Il diritto comunitario ha disciplinato l’istituto con le direttive Ce 31.03.2004 nn. 17 e 18; sicché al legislatore italiano non restava che adeguarsi. Ciò è stato fatto con l’art. 49 del Codice: il comma 1 prevede che “Il concorrente, singolo o consorziato o raggruppato ai sensi dell'articolo 34, in relazione ad una specifica gara di lavori, servizi, forniture può soddisfare la richiesta relativa al possesso dei requisiti di carattere economico, finanziario, tecnico, organizzativo, ovvero di attestazione della certificazione SOA avvalendosi dei requisiti di un altro soggetto o dell'attestazione SOA di altro soggetto”. Sono esclusi i requisiti cd. “morali”, elencati dagli artt. 38 e 39 del Codice, che devono essere posseduti da tutti i partecipanti ad una procedura di evidenza pubblica perché si riferiscono a qualità strettamente personali dell’impresa.

Rischi e limiti dell’avvalimento.
– Purtroppo, l’istituto in questione (o meglio, un uso abusivo e distorto dello stesso) espone al forte rischio di inquinamento delle gare; sicché il comma 2 dell’art. 49 ha previsto limiti ben precisi per cercare di ridurre al minimo fenomeni di turbativa delle gare o di infiltrazioni criminali; in particolare, la norma esige che l'impresa alleghi una serie di dichiarazioni e documenti.
La disciplina prevista dal codice è, pertanto, un po’ contraddittoria: come è stato efficacemente detto, si ha come la sensazione che l’ordinamento, strattonato tra le contrapposte esigenze di concorrenza e di garanzia, finisca per desiderarle entrambe, deludendole tutte e due.
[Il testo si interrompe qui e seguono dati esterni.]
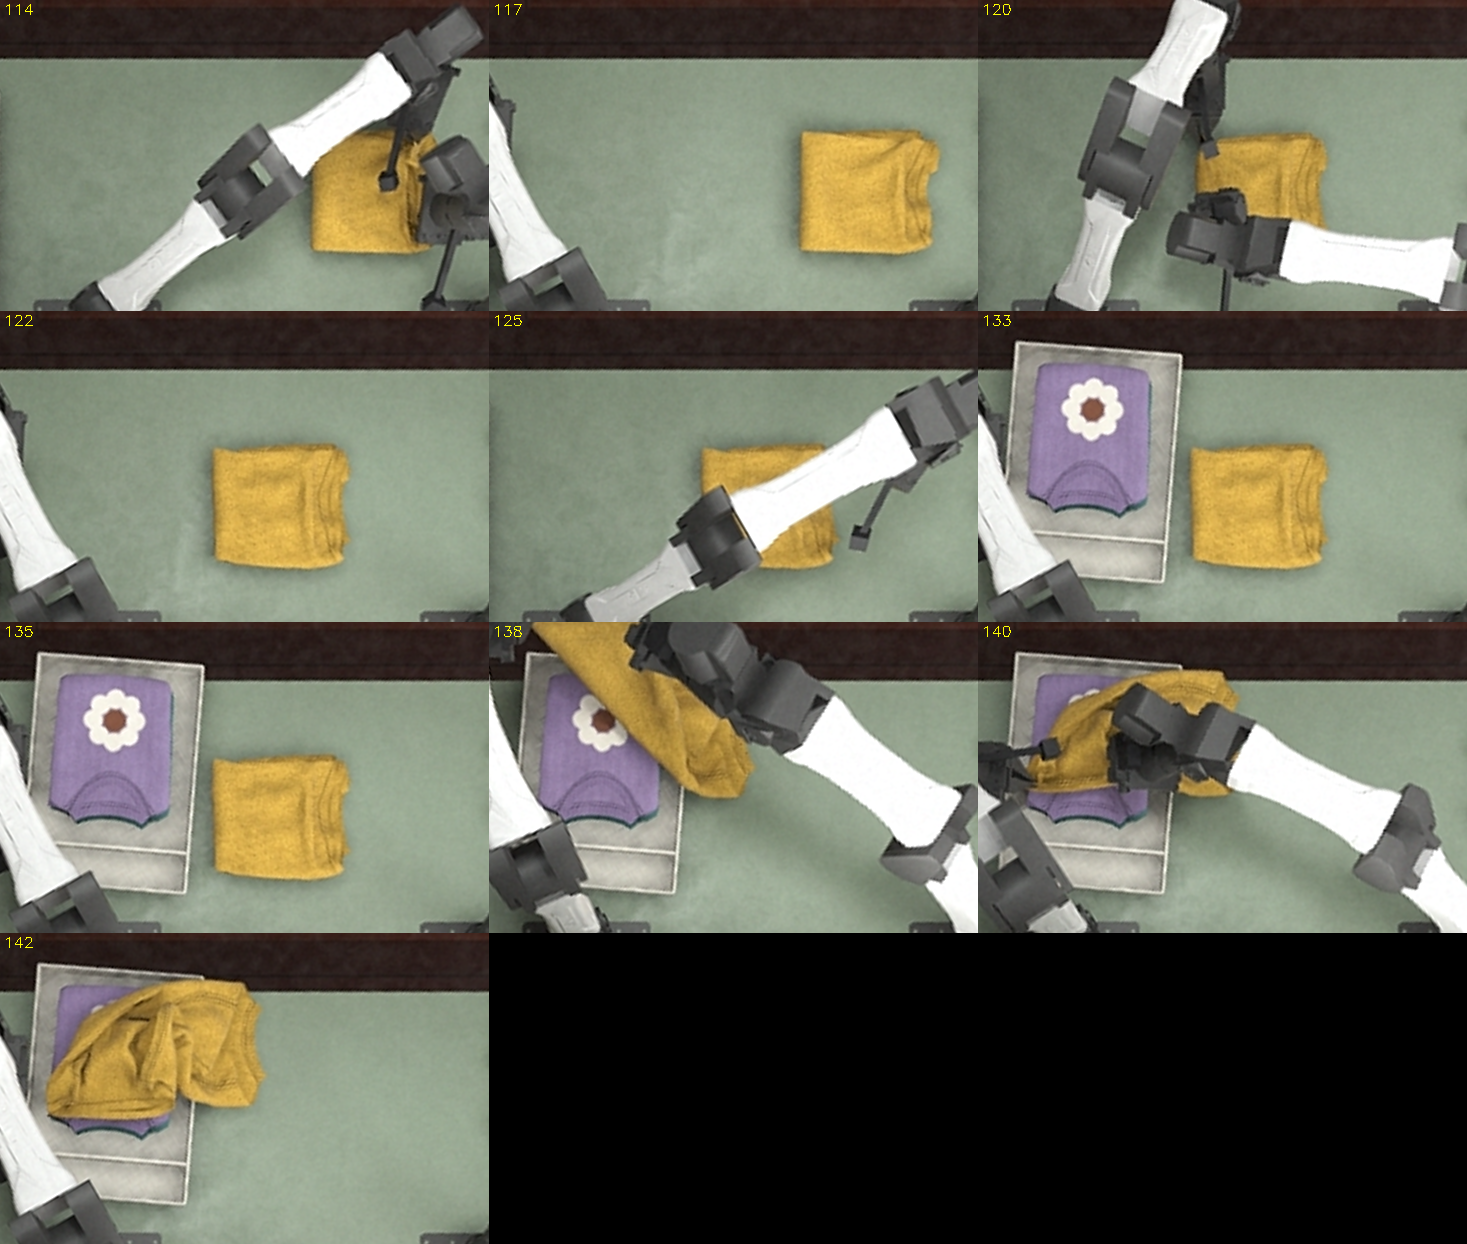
Ancora, autorevole dottrina ha evidenziato che “Molte delle difficoltà interpretative derivano dal fatto che l’avvalimento opera al confine tra l’assoluta estraneità al confronto competitivo dell’impresa ausiliata e la sua piena compartecipazione come parte dell’ATI”: infatti, un primo strumento per ampliare la possibilità di partecipazione alle gare è il raggruppamento temporaneo di imprese; tuttavia, quest'ultimo “non esaurisce, secondo il giudice comunitario, la gamma delle soluzioni ammesse dall’ordinamento, sicché anche una forma di circolazione dei requisiti che non impegni l’ausiliaria alla propria partecipazione alla gara deve ritenersi ammissibile, quale che sia il vincolo giuridico tra ausiliaria ed ausiliata”[1].

Natura giuridica dell’avvalimento.
– La natura giuridica dell’avvalimento è molto discussa; si è sostenuto che esso andrebbe assimilato al consorzio, al raggruppamento temporaneo tra imprese, al subappalto; ma nessuno di tali istituti possiede le peculiarità dell’avvalimento (per le distinzioni tra avvilimento e subappalto, si veda oltre). Si è accostato l’avvalimento al noleggio, ma il noleggiatore non assume alcun obbligo nei confronti della p.a., né è responsabile in solido con l’appaltatore. Si è sostenuto che l’istituto sarebbe inquadrabile nella promessa del fatto del terzo, ma anche il tal caso il regime della responsabilità non appare compatibile con il disposto dell’art. 1381 c.c.. In dottrina[2] si è ritenuto che l’avvalimento vada inquadrato nel fenomeno del collegamento negoziale.
In giurisprudenza si è spesso affermato che il contratto di avvalimento è un contratto atipico (che può rivestire qualunque forma, anche non esattamente documentale, e la sua esistenza può essere provata in qualunque modo idoneo[3]), mentre autorevole dottrina[4] ha definito l’avvalimento come un contratto “mutevole”, e non come un contratto atipico, sia perché esso è previsto e disciplinato dalla legge, sia perché assume, come già detto, il contenuto di un contratto a sua volta tipico (un subappalto, un affitto di azienda). Secondo tale autore, l’avvalimento si caratterizza per una distinzione – propria anche di altri tipi contrattuali, come ad es. la cessione del credito – tra una causa costante identificativa del tipo ed una causa variabile; per la precisione, la causa costante è il prestito dei requisiti di partecipazione, mentre il contenuto causale variabile è la messa a disposizione dei beni e/o utilità corrispondenti al requisito prestato.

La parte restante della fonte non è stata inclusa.